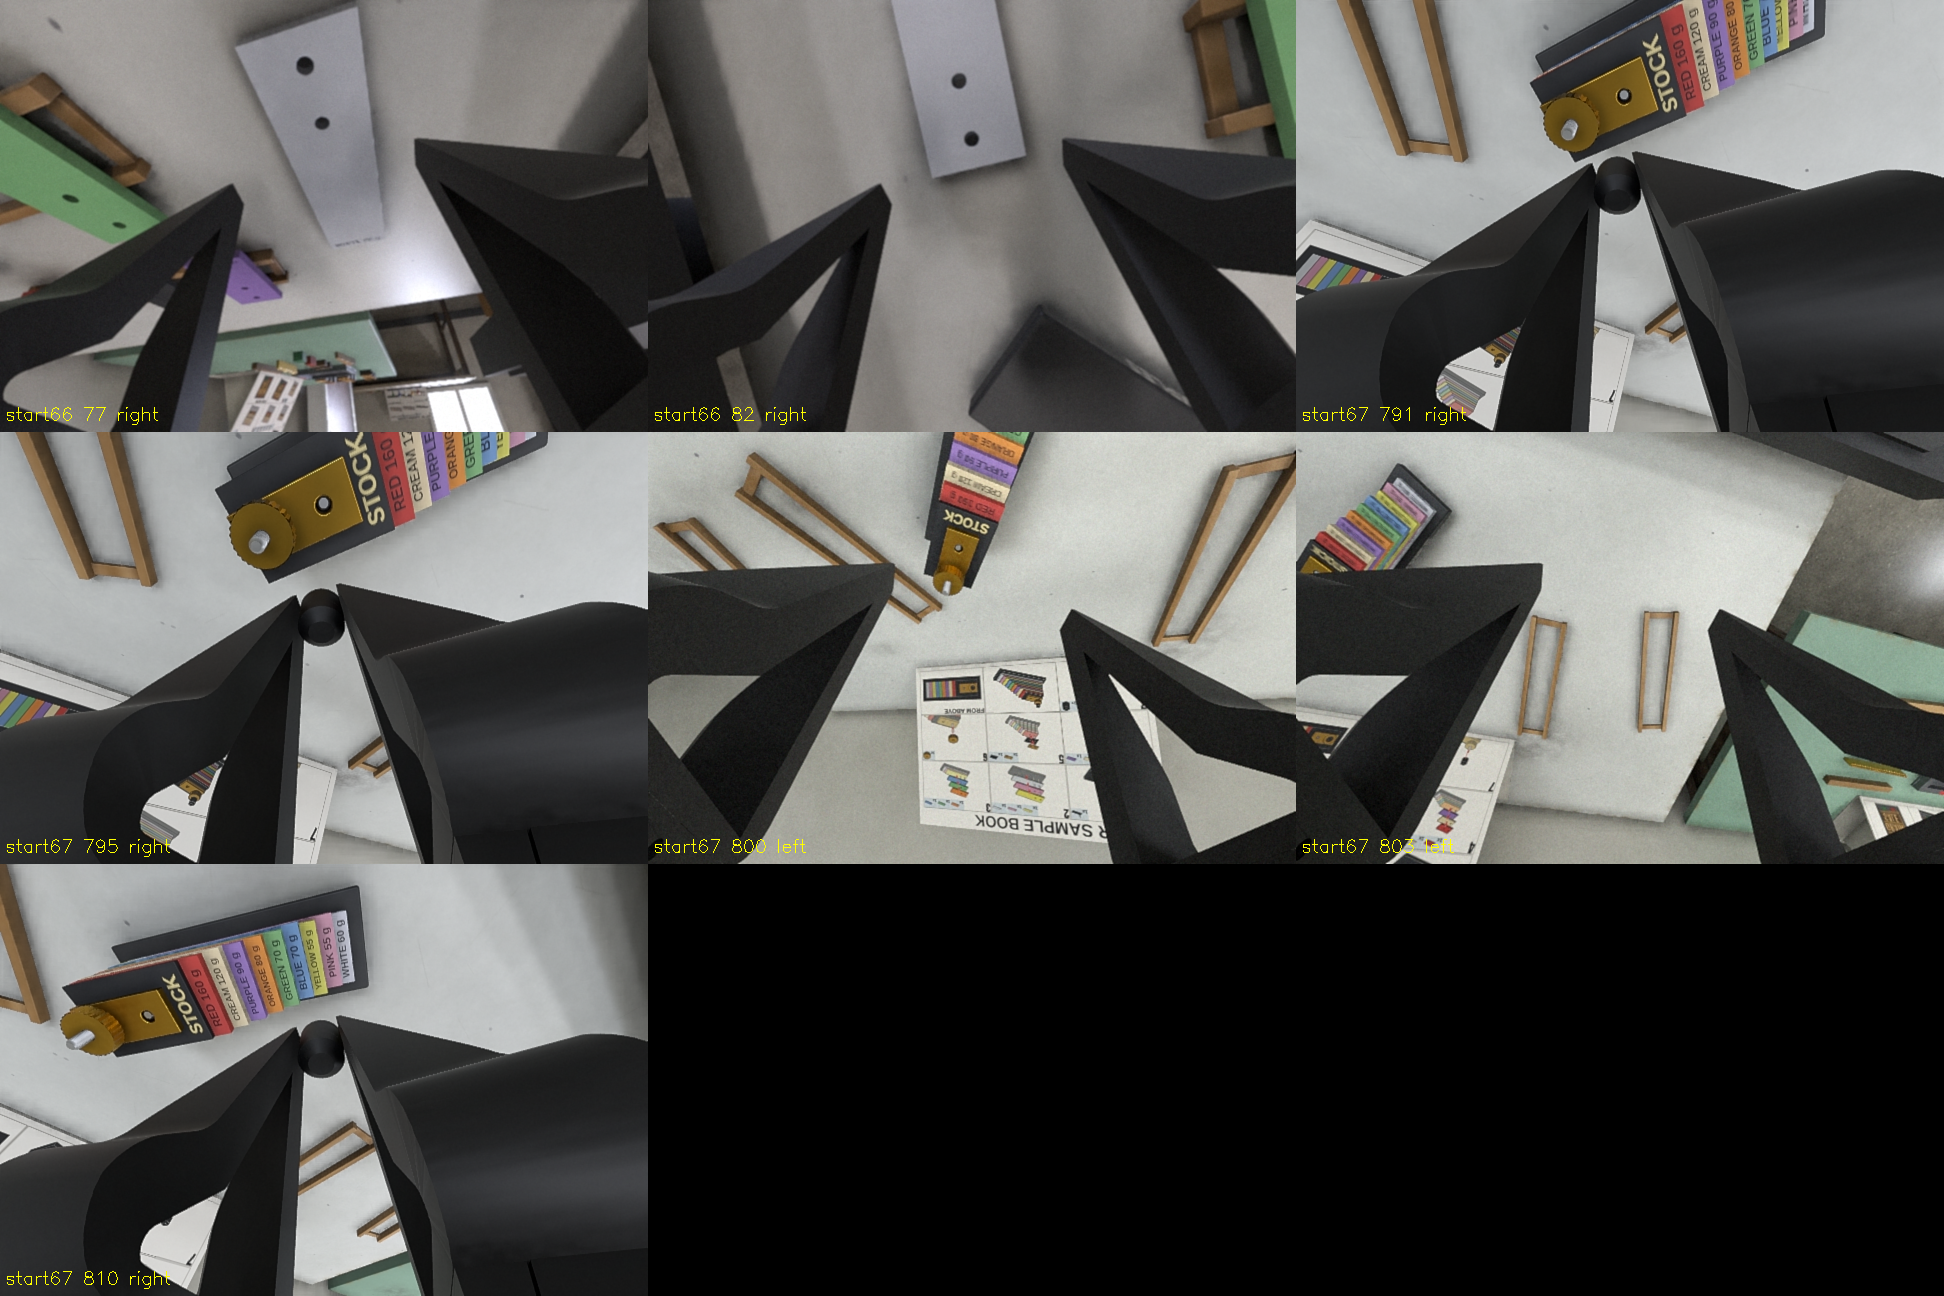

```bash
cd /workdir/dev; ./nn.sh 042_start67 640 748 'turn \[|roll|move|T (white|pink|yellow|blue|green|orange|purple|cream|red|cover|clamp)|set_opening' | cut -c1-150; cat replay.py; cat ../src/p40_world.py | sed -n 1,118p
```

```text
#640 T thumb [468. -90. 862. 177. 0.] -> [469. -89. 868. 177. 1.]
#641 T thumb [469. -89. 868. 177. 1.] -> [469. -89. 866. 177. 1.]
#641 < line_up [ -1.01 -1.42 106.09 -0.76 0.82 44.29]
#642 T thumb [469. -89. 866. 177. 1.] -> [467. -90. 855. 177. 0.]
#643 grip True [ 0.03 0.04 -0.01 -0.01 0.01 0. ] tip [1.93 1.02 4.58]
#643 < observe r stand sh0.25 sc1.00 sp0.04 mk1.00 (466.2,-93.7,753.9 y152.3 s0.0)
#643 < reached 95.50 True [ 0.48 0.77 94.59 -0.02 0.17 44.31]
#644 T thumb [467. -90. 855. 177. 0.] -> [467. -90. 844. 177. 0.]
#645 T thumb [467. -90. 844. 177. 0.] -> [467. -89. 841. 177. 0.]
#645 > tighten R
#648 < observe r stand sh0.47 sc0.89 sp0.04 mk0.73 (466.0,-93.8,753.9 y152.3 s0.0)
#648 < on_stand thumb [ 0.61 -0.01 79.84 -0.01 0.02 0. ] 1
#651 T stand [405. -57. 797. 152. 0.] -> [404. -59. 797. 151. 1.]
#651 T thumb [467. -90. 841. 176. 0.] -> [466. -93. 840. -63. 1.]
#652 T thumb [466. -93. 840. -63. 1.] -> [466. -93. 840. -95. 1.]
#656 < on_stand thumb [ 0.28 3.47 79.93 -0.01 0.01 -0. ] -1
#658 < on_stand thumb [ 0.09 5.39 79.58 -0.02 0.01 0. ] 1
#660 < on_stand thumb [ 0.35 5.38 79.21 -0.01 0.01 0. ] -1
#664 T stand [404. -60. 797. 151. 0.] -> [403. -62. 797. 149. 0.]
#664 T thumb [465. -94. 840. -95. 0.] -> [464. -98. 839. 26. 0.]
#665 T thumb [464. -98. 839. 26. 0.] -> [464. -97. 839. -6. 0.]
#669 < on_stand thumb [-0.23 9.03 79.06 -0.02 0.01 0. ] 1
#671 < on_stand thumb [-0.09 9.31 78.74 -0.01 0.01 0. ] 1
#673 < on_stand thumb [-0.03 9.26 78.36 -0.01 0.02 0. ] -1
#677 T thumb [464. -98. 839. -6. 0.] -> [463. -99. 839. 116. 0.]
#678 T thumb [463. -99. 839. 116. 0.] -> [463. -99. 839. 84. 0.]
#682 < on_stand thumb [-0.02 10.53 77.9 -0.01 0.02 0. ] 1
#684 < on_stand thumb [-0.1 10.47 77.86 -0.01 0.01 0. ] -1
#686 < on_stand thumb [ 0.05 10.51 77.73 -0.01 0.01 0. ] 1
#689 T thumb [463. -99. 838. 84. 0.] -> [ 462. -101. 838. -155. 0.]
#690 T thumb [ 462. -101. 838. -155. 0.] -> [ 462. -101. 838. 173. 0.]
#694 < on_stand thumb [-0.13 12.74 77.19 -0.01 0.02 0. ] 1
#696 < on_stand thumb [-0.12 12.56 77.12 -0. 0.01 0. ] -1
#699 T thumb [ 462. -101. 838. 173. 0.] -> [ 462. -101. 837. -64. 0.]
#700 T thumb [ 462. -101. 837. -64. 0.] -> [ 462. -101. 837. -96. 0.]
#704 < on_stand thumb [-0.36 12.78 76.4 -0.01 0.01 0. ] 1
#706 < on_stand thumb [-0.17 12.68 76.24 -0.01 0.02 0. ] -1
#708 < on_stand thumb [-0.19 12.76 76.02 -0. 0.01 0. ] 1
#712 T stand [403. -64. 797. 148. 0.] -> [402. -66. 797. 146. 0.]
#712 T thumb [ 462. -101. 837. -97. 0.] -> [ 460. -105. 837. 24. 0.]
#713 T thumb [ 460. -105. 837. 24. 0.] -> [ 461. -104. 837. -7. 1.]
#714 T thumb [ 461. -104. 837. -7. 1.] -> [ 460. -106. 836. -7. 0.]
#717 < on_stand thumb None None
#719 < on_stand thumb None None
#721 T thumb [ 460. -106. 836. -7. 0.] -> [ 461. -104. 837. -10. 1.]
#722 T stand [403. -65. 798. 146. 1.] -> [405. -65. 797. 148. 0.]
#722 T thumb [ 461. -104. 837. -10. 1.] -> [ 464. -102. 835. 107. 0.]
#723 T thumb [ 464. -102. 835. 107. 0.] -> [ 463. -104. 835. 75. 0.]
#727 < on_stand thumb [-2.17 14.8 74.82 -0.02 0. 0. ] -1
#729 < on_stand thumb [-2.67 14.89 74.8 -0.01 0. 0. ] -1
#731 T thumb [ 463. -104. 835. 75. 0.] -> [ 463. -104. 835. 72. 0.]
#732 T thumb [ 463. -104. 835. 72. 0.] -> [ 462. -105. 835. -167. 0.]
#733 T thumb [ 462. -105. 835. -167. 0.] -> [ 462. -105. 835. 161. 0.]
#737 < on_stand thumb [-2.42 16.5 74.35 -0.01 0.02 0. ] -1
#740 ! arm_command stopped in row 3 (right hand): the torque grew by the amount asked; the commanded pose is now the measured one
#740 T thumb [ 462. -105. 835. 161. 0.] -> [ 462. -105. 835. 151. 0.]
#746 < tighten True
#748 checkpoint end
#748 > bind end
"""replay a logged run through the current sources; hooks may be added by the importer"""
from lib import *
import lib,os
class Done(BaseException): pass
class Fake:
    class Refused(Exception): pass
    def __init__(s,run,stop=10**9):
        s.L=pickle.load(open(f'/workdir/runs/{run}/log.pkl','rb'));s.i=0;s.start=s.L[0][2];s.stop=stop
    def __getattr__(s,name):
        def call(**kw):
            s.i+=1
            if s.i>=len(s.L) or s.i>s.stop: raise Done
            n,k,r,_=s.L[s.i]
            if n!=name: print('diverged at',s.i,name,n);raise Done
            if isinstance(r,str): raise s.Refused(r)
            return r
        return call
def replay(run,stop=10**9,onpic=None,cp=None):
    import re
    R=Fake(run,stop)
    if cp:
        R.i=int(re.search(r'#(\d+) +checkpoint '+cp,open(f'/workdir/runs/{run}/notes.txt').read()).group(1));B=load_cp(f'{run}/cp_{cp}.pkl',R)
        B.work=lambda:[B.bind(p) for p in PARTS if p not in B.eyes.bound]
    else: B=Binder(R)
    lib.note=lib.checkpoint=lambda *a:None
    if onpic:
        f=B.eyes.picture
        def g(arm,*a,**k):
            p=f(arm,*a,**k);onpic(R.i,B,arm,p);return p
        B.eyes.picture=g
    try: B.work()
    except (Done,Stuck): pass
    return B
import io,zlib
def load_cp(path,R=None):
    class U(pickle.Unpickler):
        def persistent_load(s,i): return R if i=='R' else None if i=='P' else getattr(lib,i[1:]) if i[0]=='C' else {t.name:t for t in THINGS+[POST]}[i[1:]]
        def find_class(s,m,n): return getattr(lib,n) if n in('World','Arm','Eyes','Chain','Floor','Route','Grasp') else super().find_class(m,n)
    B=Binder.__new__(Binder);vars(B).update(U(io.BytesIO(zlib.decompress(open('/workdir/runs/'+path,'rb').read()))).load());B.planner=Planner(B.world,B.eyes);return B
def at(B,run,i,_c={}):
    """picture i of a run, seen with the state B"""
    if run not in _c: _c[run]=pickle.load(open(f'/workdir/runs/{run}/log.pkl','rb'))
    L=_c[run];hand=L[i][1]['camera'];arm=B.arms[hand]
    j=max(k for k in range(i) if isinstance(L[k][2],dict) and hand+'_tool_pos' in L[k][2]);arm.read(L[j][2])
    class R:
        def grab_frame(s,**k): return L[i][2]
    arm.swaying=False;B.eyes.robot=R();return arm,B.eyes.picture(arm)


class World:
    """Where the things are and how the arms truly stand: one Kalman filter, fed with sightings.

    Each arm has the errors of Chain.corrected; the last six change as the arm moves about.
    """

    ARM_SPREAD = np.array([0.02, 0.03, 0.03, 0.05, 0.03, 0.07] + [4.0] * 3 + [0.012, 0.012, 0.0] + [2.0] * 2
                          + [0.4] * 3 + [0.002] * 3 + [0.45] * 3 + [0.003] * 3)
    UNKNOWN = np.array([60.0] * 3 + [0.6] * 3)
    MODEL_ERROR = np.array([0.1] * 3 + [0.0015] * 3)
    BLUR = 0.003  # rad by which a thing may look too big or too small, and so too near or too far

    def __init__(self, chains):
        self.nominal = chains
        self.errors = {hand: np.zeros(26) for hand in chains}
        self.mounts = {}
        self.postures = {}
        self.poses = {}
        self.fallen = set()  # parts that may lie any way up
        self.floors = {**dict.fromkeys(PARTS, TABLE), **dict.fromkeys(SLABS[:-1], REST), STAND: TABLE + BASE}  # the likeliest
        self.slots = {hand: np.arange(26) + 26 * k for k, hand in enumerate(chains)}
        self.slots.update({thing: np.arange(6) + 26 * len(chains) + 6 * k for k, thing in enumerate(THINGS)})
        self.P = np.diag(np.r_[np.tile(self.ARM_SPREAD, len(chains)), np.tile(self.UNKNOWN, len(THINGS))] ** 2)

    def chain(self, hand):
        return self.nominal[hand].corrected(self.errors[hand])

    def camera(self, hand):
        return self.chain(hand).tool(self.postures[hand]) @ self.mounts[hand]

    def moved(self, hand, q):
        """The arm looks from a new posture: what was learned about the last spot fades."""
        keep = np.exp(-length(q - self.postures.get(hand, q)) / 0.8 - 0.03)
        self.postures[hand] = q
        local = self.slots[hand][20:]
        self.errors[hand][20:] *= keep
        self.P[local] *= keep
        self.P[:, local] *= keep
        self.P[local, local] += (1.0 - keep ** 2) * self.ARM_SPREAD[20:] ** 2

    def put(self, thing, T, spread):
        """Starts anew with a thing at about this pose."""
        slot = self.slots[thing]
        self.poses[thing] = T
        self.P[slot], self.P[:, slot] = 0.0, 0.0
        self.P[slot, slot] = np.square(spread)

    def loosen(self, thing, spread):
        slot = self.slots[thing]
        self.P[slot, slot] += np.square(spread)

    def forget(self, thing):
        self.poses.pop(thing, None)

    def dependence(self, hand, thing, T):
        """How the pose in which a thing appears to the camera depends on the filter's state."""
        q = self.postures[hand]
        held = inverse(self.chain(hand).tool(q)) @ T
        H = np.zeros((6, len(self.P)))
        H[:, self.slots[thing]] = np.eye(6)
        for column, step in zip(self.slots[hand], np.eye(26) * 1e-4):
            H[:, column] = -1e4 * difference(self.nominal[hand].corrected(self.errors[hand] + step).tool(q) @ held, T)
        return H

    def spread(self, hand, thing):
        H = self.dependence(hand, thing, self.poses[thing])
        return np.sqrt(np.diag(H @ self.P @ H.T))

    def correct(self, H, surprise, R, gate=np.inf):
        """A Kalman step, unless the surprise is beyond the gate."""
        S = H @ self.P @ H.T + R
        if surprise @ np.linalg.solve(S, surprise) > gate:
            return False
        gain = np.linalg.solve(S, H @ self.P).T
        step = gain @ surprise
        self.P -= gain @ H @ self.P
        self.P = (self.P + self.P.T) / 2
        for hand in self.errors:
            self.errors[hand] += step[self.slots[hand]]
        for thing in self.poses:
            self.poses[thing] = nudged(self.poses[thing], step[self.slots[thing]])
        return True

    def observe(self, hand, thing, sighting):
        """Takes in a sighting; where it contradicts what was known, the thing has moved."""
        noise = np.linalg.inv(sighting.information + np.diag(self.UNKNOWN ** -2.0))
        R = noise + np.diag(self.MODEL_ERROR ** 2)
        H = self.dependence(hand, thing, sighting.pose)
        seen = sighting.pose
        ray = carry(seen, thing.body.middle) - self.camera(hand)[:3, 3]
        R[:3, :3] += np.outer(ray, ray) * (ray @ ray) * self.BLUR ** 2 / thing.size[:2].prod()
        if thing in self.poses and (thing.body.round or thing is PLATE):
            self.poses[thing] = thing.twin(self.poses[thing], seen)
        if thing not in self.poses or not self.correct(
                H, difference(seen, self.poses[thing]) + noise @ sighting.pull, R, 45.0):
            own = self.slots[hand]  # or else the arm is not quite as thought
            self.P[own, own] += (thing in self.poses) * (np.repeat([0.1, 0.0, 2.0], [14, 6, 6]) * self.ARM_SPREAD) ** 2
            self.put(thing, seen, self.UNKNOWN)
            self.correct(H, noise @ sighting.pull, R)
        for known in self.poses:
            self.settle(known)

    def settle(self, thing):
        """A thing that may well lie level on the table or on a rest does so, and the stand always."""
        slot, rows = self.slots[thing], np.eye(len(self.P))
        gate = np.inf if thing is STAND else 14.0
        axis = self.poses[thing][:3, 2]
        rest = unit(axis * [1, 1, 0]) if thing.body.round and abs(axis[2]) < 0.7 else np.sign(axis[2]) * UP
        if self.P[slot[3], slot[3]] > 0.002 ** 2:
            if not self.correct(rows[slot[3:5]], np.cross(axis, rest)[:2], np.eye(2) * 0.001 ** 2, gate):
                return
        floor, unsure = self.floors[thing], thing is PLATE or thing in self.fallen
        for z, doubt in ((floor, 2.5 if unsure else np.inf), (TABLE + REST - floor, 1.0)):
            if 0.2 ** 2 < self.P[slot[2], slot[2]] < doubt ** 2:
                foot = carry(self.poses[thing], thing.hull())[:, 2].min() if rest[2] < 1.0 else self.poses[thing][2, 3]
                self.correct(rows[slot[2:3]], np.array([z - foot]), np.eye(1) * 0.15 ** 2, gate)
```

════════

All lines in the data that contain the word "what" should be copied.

        """The arm looks from a new posture: what was learned about the last spot fades."""
        """Takes in a sighting; where it contradicts what was known, the thing has moved."""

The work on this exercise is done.